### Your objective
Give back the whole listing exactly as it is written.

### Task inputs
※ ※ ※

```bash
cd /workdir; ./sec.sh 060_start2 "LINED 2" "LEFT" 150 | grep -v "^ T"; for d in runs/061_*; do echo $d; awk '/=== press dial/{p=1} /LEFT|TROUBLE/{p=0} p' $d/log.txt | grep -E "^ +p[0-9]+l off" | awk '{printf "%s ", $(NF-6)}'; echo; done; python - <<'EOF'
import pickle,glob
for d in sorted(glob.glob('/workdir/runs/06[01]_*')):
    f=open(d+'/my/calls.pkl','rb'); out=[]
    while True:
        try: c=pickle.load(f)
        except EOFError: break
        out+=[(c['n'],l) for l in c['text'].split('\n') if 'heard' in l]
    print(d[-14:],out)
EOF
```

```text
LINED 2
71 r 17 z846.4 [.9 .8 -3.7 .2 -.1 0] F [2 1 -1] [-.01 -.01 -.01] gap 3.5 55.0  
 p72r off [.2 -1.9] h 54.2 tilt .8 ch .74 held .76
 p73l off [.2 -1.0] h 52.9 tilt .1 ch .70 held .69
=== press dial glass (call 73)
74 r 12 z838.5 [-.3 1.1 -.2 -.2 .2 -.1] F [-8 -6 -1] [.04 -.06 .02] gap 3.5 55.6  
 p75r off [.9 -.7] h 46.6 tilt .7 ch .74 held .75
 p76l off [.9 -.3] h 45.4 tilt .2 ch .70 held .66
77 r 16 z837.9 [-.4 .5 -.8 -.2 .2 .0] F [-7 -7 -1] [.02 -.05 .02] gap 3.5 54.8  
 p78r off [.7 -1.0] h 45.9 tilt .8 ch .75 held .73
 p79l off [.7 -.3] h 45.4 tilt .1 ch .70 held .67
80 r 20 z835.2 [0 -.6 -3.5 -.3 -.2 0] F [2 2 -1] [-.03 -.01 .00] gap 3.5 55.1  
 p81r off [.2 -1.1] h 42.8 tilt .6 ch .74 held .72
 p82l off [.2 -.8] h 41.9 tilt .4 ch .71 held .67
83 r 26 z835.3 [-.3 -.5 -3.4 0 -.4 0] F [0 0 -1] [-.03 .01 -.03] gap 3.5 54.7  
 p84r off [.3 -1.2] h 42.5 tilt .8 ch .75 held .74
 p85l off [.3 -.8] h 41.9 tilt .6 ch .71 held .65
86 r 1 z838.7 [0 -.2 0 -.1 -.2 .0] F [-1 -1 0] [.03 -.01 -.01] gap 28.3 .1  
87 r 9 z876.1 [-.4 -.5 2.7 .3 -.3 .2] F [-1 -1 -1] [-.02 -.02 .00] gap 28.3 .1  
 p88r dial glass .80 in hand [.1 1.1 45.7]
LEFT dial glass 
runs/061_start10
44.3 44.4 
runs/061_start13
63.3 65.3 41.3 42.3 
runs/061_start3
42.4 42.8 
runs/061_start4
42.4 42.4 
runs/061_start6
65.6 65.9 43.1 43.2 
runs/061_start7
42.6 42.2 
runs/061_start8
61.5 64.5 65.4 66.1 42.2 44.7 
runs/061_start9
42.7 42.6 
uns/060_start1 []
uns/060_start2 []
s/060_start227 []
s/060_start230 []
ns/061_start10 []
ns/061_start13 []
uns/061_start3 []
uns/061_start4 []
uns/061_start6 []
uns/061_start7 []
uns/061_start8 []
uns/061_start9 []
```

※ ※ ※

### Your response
```bash
cd /workdir; ./sec.sh 060_start2 "LINED 2" "LEFT" 150 | grep -v "^ T"; for d in runs/061_*; do echo $d; awk '/=== press dial/{p=1} /LEFT|TROUBLE/{p=0} p' $d/log.txt | grep -E "^ +p[0-9]+l off" | awk '{printf "%s ", $(NF-6)}'; echo; done; python - <<'EOF'
import pickle,glob
for d in sorted(glob.glob('/workdir/runs/06[01]_*')):
    f=open(d+'/my/calls.pkl','rb'); out=[]
    while True:
        try: c=pickle.load(f)
        except EOFError: break
        out+=[(c['n'],l) for l in c['text'].split('\n') if 'heard' in l]
    print(d[-14:],out)
EOF
```

```text
LINED 2
71 r 17 z846.4 [.9 .8 -3.7 .2 -.1 0] F [2 1 -1] [-.01 -.01 -.01] gap 3.5 55.0  
 p72r off [.2 -1.9] h 54.2 tilt .8 ch .74 held .76
 p73l off [.2 -1.0] h 52.9 tilt .1 ch .70 held .69
=== press dial glass (call 73)
74 r 12 z838.5 [-.3 1.1 -.2 -.2 .2 -.1] F [-8 -6 -1] [.04 -.06 .02] gap 3.5 55.6  
 p75r off [.9 -.7] h 46.6 tilt .7 ch .74 held .75
 p76l off [.9 -.3] h 45.4 tilt .2 ch .70 held .66
77 r 16 z837.9 [-.4 .5 -.8 -.2 .2 .0] F [-7 -7 -1] [.02 -.05 .02] gap 3.5 54.8  
 p78r off [.7 -1.0] h 45.9 tilt .8 ch .75 held .73
 p79l off [.7 -.3] h 45.4 tilt .1 ch .70 held .67
80 r 20 z835.2 [0 -.6 -3.5 -.3 -.2 0] F [2 2 -1] [-.03 -.01 .00] gap 3.5 55.1  
 p81r off [.2 -1.1] h 42.8 tilt .6 ch .74 held .72
 p82l off [.2 -.8] h 41.9 tilt .4 ch .71 held .67
83 r 26 z835.3 [-.3 -.5 -3.4 0 -.4 0] F [0 0 -1] [-.03 .01 -.03] gap 3.5 54.7  
 p84r off [.3 -1.2] h 42.5 tilt .8 ch .75 held .74
 p85l off [.3 -.8] h 41.9 tilt .6 ch .71 held .65
86 r 1 z838.7 [0 -.2 0 -.1 -.2 .0] F [-1 -1 0] [.03 -.01 -.01] gap 28.3 .1  
87 r 9 z876.1 [-.4 -.5 2.7 .3 -.3 .2] F [-1 -1 -1] [-.02 -.02 .00] gap 28.3 .1  
 p88r dial glass .80 in hand [.1 1.1 45.7]
LEFT dial glass 
runs/061_start10
44.3 44.4 
runs/061_start13
63.3 65.3 41.3 42.3 
runs/061_start3
42.4 42.8 
runs/061_start4
42.4 42.4 
runs/061_start6
65.6 65.9 43.1 43.2 
runs/061_start7
42.6 42.2 
runs/061_start8
61.5 64.5 65.4 66.1 42.2 44.7 
runs/061_start9
42.7 42.6 
uns/060_start1 []
uns/060_start2 []
s/060_start227 []
s/060_start230 []
ns/061_start10 []
ns/061_start13 []
uns/061_start3 []
uns/061_start4 []
uns/061_start6 []
uns/061_start7 []
uns/061_start8 []
uns/061_start9 []
```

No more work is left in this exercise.